The regular AMT exemption amount itself applicable to all individuals, however, must still be resolved by Congress for 2012, as well as for 2013. Without Congressional action, the regular exemption amount will drop substantially.
Gift tax annual exclusion. The gift tax annual exclusion increases to $14,000 for 2013, up from $13,000 for 2012. The exclusion for gifts to a spouse who is not a citizen of the United States increases from $139,000 for 2012 to $143,000 for 2013.
Congress has yet to resolve the extent to which there will be a gift tax in 2013. The lifetime exclusion will drop to $1 million if no Congressional action is taken.

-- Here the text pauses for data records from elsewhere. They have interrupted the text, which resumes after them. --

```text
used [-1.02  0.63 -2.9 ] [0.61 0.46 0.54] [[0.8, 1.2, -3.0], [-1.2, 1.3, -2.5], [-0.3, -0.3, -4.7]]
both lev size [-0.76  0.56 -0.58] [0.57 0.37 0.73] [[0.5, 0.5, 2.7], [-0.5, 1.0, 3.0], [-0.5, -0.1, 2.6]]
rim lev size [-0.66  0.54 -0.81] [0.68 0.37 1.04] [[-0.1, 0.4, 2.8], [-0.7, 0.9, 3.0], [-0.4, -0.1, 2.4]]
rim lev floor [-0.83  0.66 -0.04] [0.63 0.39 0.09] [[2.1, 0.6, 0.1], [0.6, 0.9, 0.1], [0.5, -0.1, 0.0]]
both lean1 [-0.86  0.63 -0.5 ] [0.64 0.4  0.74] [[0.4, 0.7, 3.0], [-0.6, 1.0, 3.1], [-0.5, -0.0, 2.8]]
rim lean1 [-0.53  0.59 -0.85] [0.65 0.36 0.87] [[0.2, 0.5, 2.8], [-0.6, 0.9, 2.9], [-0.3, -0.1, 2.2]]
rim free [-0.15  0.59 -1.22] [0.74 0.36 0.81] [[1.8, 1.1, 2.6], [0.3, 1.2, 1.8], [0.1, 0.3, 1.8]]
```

Savings bond education exclusion. The exclusion for taxpayers who pay qualified higher education expenses begins to phase out for modified adjusted gross income (MAGI) above $112,050 (joint filers) and $74,700 for all other returns. The exclusion phases out for taxpayers with MAGI at a level of $142,050 (joint filers) and $89,700 for all other returns. Medical savings accounts.
For 2013, a medical savings account (MSA) must be paired with a health plan with a deductible between $2,150 and $3,200 (or between $4,300 and $6,450 for family coverage) and a maximum annual out-of-pocket amount of $4,300 for individual coverage ($7,850 for family coverage).
Long-term medical care premiums. Beginning in 2013, the following amounts paid as premiums for long-term medical care insurance are considered deductible medical care expenses:
|Long-term Care Premiums 2013 |
|Attained Age Before |
Close of Tax Year
|Limit on Premiums |
for Medical Expense Deduction
|40 or less ||$360 |
|More than 40 but Not More than 50 ||$680 |
|More than 50 but Not More than 60 ||$1,360 |
|More than 60 but Not More than 70 ||$3,640 |
|More than 70 ||$4,550 |
Foreign earned income exclusion. The foreign earned income exclusion amount is $97,600 for 2013.